ISSN 1470-3947 (print) | ISSN 1479-6848 (online)

Endocrine Abstracts (2015) 39 OC6.6 | DOI: 10.1530/endoabs.39.OC6.6

An assessment of auditory function in infants with congenital hypothyroidism

Rachel Blackman-Mack1, Catherine Peters1, Shirley Langham1, Kaukab Rajput2 & Tony Sirimanna2

1Department of Endocrinology, GOSH, London, UK; 2Department of Audiology, GOSH, London, UK.

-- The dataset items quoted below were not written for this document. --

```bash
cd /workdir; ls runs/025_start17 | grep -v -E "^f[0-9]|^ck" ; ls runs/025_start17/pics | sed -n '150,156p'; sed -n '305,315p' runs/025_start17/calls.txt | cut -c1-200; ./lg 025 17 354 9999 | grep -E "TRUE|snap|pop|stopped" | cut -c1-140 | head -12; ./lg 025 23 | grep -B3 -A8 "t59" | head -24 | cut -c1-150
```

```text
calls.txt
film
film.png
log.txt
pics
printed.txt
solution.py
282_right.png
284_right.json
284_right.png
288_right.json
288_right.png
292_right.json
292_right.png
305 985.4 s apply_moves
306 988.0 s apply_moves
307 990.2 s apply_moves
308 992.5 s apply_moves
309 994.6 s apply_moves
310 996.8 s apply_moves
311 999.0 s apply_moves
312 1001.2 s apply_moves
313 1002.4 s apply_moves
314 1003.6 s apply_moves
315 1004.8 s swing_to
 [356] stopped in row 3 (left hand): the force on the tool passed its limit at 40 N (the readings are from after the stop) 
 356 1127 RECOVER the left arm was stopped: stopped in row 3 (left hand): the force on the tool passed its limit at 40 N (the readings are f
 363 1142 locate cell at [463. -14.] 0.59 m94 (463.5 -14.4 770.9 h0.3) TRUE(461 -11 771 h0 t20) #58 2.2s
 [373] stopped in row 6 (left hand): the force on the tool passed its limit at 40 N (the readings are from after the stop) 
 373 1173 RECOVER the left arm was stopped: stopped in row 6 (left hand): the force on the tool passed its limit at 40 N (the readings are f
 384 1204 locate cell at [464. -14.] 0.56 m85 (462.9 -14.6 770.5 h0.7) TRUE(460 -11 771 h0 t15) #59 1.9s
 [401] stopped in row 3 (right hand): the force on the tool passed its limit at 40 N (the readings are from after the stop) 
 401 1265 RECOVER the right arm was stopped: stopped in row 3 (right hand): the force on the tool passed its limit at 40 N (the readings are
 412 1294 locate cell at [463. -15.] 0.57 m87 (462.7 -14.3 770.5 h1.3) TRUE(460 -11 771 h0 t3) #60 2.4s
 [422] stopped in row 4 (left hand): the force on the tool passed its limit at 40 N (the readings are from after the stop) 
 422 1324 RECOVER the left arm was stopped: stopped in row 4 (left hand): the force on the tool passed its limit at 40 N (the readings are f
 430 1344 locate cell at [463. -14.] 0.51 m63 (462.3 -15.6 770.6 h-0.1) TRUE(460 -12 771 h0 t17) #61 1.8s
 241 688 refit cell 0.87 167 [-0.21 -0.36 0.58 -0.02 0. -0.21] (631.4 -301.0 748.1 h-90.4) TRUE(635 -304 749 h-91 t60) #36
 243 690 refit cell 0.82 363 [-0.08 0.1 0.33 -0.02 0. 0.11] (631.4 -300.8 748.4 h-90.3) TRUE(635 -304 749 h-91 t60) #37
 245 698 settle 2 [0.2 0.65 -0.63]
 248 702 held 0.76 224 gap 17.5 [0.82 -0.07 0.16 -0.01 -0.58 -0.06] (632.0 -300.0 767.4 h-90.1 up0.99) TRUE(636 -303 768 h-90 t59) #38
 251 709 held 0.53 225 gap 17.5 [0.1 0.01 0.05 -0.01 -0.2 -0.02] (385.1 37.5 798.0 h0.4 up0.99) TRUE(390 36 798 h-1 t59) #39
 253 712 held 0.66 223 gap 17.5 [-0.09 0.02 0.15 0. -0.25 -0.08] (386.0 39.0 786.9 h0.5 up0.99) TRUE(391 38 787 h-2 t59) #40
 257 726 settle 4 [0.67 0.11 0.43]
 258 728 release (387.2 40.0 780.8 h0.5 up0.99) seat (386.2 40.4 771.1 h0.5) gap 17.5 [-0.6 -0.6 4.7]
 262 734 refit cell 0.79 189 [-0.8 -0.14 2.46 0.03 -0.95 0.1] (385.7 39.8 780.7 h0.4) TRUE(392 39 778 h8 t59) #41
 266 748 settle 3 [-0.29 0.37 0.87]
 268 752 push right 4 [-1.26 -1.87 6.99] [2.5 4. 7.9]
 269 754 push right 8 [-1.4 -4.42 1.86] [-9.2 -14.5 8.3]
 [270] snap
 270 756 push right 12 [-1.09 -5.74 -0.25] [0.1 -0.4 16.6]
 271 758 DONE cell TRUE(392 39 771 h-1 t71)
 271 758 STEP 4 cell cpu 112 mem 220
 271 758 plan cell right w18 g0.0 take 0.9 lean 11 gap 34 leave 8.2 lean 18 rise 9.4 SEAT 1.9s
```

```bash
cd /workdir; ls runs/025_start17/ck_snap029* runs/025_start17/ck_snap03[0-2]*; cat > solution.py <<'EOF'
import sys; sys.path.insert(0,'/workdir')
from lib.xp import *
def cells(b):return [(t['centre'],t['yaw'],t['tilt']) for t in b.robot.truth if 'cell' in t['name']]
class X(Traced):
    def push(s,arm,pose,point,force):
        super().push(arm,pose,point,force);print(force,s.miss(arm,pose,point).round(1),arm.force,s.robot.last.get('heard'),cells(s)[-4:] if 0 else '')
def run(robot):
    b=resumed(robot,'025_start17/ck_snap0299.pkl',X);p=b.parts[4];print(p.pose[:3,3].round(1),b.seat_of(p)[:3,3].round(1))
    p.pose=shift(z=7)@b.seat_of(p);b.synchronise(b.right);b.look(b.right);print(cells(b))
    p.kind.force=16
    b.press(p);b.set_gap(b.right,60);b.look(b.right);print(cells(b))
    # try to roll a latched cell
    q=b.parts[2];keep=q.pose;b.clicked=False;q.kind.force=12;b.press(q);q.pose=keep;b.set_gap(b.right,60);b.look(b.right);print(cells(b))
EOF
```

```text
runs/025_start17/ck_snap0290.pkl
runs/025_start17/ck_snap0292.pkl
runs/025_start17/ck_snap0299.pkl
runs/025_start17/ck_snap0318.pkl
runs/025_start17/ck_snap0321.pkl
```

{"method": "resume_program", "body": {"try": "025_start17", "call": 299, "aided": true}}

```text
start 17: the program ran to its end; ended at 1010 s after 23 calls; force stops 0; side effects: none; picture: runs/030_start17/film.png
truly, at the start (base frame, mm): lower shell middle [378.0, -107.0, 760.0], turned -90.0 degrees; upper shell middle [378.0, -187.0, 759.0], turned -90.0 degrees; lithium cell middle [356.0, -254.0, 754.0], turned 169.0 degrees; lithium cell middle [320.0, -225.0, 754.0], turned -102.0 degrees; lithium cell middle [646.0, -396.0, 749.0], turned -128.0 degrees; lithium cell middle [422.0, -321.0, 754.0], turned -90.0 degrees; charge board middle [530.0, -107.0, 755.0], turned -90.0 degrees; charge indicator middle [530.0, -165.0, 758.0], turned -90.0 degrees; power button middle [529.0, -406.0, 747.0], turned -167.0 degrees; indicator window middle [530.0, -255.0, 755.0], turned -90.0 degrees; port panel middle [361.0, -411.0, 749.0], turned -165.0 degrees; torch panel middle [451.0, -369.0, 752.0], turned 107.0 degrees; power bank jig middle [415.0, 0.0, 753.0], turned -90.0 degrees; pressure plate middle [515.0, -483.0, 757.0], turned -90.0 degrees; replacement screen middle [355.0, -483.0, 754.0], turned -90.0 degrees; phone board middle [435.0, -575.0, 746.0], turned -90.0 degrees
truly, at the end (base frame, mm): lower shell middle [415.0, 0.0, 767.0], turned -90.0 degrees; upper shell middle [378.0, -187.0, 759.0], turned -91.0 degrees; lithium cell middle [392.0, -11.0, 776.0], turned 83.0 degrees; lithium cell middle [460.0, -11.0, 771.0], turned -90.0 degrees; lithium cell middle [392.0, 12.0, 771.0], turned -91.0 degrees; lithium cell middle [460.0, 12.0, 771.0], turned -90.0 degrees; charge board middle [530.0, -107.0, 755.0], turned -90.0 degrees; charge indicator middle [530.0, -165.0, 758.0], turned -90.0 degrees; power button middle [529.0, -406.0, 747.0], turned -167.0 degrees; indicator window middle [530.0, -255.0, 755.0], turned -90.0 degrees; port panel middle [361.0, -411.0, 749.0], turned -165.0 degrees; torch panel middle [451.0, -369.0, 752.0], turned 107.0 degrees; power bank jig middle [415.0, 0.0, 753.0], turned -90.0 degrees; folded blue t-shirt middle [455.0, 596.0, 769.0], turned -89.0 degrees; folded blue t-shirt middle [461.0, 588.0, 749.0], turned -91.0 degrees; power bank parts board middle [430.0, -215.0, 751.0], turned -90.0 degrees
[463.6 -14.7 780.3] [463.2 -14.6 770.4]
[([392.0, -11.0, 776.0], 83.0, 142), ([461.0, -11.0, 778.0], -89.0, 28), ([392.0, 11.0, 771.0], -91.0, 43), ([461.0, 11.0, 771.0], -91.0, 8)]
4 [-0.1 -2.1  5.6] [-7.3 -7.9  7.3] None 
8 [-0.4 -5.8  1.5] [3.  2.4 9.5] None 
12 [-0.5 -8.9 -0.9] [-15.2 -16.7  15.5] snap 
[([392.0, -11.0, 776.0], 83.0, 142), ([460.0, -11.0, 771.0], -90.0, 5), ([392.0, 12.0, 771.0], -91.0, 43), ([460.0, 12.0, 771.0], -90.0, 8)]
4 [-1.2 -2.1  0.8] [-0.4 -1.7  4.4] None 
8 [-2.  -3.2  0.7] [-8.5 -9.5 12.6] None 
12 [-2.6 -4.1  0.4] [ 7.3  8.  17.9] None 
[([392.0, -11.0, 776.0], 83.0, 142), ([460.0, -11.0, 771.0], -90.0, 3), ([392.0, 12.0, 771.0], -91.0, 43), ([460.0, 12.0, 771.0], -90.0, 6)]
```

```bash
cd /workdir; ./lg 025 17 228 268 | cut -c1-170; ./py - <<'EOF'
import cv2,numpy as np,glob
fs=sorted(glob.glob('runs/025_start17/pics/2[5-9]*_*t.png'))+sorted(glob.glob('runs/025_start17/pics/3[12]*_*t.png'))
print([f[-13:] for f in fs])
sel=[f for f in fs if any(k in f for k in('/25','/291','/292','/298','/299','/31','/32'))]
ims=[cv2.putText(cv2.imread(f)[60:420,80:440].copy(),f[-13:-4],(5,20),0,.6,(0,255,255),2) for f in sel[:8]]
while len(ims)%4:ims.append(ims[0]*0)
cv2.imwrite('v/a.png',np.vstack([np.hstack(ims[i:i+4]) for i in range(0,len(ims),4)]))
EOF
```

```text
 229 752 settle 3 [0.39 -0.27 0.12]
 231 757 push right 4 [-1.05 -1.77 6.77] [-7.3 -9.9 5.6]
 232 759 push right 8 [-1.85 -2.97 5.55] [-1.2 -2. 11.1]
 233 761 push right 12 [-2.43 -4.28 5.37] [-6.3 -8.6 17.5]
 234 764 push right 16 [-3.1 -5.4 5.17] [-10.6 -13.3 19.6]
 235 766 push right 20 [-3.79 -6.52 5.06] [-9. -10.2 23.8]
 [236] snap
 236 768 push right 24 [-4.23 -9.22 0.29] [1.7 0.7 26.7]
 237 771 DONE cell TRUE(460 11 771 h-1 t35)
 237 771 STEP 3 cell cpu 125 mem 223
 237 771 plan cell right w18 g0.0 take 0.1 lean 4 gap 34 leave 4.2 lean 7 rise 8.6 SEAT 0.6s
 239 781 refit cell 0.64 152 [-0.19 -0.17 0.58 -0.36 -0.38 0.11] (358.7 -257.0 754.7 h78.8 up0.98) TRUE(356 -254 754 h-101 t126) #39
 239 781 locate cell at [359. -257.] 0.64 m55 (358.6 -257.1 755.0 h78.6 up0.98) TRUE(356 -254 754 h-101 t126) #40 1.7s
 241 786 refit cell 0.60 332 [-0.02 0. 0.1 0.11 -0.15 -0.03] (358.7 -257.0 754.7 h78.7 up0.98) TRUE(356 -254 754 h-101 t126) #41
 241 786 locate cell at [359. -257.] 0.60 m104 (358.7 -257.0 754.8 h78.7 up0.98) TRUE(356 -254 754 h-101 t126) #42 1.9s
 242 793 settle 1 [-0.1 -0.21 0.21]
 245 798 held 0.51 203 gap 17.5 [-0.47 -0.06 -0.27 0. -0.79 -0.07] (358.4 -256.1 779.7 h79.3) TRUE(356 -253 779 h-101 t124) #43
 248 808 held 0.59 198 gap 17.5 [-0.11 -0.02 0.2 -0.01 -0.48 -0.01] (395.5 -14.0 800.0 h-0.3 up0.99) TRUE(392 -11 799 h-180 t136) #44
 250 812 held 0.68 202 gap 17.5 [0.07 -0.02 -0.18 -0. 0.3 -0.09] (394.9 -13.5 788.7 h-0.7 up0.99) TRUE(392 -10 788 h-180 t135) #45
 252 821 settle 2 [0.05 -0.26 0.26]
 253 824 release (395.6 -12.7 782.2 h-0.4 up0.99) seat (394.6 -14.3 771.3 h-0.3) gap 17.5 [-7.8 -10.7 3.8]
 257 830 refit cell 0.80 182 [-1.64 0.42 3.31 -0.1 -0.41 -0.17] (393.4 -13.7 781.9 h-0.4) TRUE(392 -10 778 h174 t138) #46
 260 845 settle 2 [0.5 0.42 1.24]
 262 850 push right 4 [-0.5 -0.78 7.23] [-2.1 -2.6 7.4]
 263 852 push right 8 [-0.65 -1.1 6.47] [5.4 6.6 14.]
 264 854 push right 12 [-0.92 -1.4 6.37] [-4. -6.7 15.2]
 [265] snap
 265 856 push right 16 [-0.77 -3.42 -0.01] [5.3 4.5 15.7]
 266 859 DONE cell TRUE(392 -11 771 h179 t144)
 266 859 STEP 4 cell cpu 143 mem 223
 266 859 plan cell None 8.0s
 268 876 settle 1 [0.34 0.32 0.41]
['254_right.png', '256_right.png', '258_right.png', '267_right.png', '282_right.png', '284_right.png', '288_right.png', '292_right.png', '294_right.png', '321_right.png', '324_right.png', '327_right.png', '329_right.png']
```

Introduction: Thyroxine plays a key role in the development of the structures of the ear, the auditory pathway and in myelination of the central nervous system. The association between congenital hypothyroidism (CH) and neurodevelopmental outcome is clearly established. However, there is a lack of data about the prevalence and severity of hearing loss in the CH population.

Methods: Between 1/1/12 and 31/12/13, 187 children were diagnosed with CH and treated with levothyroxine after referral through the North Thames Newborn Screening programme at Great Ormond Street Hospital. Biochemical, sociodemographic, and technetium scan data were collected. All infants were referred for audiological assessment at 2 and 8 months. Auditory brainstem response (ABR) testing at 2 months and visual reinforcement audiometry (VRA) at 8 months, along with otoaucoustic emissions (OAE) testing was used to ascertain hearing outcomes.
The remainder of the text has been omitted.